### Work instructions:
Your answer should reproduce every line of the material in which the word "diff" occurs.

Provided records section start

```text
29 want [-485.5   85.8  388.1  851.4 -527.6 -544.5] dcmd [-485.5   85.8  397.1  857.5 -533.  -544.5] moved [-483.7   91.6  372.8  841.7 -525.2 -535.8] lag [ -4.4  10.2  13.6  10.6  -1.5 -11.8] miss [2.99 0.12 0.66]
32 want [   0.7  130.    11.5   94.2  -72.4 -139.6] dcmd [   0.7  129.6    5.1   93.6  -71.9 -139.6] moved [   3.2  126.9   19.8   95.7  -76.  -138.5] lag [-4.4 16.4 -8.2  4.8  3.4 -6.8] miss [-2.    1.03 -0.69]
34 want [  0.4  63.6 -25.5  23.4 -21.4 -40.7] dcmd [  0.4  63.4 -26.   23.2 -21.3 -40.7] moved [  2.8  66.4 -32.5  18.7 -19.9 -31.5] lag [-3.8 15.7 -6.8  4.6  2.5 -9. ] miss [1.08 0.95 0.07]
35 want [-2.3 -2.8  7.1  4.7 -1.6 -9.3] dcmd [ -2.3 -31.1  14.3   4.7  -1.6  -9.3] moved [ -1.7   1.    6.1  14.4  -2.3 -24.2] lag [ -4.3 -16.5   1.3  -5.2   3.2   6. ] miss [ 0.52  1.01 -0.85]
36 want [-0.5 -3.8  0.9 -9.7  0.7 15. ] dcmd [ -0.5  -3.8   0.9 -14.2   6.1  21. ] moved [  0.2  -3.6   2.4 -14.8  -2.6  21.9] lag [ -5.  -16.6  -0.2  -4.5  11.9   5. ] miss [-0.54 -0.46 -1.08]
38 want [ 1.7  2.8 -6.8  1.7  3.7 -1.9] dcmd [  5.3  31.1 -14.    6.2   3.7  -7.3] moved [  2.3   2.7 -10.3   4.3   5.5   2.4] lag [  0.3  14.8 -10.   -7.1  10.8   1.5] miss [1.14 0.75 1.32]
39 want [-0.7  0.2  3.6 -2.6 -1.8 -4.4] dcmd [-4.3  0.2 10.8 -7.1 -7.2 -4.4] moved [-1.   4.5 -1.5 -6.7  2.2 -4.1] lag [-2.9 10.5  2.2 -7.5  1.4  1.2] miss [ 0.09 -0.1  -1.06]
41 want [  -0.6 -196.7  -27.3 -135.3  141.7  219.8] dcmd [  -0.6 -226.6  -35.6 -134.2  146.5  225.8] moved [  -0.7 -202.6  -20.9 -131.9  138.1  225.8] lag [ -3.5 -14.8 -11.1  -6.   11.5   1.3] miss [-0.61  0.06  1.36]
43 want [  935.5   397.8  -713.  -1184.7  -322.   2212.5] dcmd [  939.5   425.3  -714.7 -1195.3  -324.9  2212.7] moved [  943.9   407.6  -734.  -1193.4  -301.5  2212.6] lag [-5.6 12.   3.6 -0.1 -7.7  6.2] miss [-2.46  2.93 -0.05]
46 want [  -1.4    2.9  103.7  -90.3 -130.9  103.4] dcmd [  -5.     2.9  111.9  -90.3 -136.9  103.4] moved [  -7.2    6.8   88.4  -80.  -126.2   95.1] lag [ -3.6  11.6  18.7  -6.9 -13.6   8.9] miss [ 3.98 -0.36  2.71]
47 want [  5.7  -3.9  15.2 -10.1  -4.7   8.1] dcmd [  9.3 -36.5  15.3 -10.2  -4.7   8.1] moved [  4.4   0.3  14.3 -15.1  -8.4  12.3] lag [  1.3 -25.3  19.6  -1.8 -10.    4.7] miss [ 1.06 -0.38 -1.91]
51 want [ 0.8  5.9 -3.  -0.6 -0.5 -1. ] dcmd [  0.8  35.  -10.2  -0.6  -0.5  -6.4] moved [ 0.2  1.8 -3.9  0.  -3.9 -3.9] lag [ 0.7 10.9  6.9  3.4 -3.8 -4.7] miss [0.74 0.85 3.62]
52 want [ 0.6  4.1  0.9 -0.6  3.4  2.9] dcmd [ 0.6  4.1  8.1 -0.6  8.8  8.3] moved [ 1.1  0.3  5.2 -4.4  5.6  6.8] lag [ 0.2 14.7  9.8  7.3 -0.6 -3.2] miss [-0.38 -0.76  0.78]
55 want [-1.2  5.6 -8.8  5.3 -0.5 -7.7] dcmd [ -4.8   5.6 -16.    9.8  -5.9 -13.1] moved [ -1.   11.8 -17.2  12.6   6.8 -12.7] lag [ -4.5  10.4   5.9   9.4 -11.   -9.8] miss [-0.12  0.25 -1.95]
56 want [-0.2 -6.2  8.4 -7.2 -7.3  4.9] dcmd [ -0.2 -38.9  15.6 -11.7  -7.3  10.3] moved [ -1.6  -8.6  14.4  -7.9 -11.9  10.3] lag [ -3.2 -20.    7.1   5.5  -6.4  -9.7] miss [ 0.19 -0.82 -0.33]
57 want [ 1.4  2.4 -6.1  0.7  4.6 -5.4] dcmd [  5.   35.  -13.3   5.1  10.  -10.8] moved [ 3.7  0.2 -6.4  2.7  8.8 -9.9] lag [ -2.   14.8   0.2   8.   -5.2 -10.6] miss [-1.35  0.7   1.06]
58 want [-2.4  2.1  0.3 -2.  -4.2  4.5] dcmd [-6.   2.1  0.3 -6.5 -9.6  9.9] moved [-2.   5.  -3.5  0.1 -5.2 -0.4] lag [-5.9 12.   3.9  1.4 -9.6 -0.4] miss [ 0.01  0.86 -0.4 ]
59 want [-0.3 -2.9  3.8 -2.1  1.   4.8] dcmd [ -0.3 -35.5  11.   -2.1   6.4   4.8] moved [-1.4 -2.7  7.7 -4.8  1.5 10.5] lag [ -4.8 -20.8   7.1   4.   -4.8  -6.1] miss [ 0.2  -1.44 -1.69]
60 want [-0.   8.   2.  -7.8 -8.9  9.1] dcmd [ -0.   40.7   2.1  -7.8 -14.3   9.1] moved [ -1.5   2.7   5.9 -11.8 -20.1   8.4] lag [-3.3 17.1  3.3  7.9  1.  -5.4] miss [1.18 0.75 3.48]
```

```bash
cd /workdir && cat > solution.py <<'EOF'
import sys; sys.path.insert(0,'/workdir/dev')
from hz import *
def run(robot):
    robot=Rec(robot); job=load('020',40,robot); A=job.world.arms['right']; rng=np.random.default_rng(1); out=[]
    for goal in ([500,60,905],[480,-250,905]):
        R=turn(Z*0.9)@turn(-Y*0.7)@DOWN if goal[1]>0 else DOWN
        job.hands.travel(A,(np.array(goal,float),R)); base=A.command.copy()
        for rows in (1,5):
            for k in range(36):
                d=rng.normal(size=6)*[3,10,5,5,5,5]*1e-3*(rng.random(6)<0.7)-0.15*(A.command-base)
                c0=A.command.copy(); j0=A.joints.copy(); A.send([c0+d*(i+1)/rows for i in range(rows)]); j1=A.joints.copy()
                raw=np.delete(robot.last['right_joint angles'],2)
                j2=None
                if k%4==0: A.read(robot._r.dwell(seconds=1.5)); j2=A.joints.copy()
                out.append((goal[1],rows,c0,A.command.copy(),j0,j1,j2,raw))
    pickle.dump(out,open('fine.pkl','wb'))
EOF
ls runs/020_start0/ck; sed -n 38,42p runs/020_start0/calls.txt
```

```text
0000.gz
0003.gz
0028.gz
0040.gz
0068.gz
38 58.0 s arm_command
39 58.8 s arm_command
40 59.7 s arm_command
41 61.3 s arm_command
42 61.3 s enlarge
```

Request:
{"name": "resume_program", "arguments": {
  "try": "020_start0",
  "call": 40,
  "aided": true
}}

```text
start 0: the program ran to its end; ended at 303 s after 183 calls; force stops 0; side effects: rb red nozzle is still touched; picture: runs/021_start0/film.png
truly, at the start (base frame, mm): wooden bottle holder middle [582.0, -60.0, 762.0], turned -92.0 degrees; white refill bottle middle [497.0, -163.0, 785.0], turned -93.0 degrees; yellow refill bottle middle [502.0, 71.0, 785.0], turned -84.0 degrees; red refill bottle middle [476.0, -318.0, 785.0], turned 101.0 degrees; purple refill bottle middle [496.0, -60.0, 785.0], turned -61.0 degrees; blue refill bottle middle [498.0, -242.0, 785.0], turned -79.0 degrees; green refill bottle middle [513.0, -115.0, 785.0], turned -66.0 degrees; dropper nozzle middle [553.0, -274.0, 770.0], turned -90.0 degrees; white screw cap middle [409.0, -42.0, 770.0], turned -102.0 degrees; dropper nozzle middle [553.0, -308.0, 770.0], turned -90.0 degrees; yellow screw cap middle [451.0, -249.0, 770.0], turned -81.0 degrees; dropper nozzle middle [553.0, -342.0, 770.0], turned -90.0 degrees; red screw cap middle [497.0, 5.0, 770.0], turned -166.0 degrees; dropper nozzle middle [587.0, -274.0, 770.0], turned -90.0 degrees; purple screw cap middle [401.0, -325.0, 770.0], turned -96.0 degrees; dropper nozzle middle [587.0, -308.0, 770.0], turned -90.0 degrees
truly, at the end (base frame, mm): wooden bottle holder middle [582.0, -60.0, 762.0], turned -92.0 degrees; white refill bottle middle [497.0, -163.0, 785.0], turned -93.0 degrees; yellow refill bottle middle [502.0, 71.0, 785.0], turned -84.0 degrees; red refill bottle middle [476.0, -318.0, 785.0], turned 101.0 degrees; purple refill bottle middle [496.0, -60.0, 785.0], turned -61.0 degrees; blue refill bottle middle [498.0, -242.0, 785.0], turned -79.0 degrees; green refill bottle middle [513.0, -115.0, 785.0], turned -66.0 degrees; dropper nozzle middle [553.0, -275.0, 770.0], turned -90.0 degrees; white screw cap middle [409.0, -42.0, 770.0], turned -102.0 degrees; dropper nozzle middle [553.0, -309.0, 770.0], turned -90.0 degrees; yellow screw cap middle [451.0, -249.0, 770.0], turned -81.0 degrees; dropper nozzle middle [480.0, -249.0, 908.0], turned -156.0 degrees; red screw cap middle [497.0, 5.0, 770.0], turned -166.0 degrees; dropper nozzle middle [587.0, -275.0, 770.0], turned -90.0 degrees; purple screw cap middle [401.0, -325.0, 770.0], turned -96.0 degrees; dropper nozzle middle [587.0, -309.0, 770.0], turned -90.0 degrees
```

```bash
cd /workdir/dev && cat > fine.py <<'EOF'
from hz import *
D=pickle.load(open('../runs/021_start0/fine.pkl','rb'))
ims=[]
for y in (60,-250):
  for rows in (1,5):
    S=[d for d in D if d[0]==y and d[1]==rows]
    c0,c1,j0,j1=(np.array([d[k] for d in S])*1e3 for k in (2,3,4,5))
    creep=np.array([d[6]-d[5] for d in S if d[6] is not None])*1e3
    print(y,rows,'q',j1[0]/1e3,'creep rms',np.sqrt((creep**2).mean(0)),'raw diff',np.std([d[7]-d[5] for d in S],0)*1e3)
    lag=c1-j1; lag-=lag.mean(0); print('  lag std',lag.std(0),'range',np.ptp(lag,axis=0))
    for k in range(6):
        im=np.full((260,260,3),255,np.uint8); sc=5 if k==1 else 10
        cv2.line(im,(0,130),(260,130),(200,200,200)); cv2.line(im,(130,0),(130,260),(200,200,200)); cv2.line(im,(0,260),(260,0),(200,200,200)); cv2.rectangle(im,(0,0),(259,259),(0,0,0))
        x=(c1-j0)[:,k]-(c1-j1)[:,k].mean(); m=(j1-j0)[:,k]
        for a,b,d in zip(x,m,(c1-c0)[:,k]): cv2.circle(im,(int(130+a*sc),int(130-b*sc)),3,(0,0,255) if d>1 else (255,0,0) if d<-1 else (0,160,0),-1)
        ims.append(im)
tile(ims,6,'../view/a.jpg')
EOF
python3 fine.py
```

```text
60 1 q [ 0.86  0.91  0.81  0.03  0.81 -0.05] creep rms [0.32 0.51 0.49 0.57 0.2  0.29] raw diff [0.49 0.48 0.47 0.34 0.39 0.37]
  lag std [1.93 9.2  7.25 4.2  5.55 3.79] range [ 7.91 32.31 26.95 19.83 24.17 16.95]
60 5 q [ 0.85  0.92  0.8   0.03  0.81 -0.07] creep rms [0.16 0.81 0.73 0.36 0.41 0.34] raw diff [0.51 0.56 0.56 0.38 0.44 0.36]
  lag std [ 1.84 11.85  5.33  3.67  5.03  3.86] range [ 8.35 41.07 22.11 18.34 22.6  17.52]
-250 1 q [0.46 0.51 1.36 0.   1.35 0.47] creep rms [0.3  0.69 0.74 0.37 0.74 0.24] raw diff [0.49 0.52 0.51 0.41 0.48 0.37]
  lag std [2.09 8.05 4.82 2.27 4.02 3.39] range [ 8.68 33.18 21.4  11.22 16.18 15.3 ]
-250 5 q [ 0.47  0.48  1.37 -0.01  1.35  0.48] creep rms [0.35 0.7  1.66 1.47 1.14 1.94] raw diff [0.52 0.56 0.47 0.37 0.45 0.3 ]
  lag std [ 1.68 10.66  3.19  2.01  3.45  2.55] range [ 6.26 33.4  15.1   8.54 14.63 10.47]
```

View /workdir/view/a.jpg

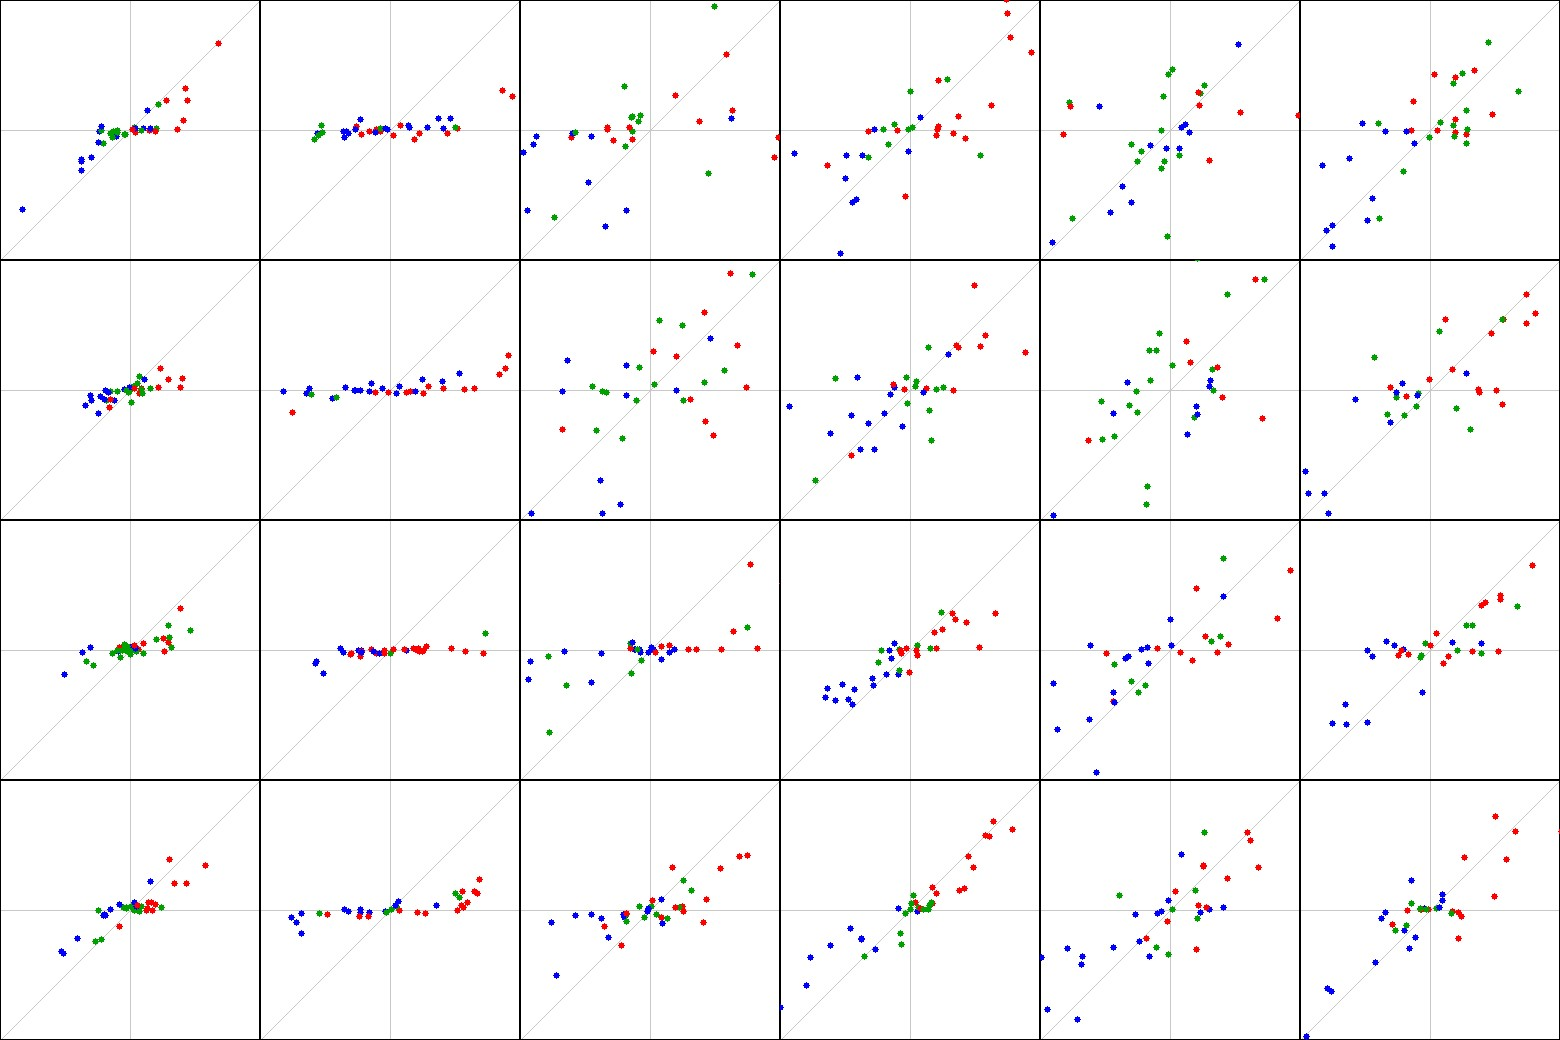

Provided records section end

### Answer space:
    print(y,rows,'q',j1[0]/1e3,'creep rms',np.sqrt((creep**2).mean(0)),'raw diff',np.std([d[7]-d[5] for d in S],0)*1e3)
60 1 q [ 0.86  0.91  0.81  0.03  0.81 -0.05] creep rms [0.32 0.51 0.49 0.57 0.2  0.29] raw diff [0.49 0.48 0.47 0.34 0.39 0.37]
60 5 q [ 0.85  0.92  0.8   0.03  0.81 -0.07] creep rms [0.16 0.81 0.73 0.36 0.41 0.34] raw diff [0.51 0.56 0.56 0.38 0.44 0.36]
-250 1 q [0.46 0.51 1.36 0.   1.35 0.47] creep rms [0.3  0.69 0.74 0.37 0.74 0.24] raw diff [0.49 0.52 0.51 0.41 0.48 0.37]
-250 5 q [ 0.47  0.48  1.37 -0.01  1.35  0.48] creep rms [0.35 0.7  1.66 1.47 1.14 1.94] raw diff [0.52 0.56 0.47 0.37 0.45 0.3 ]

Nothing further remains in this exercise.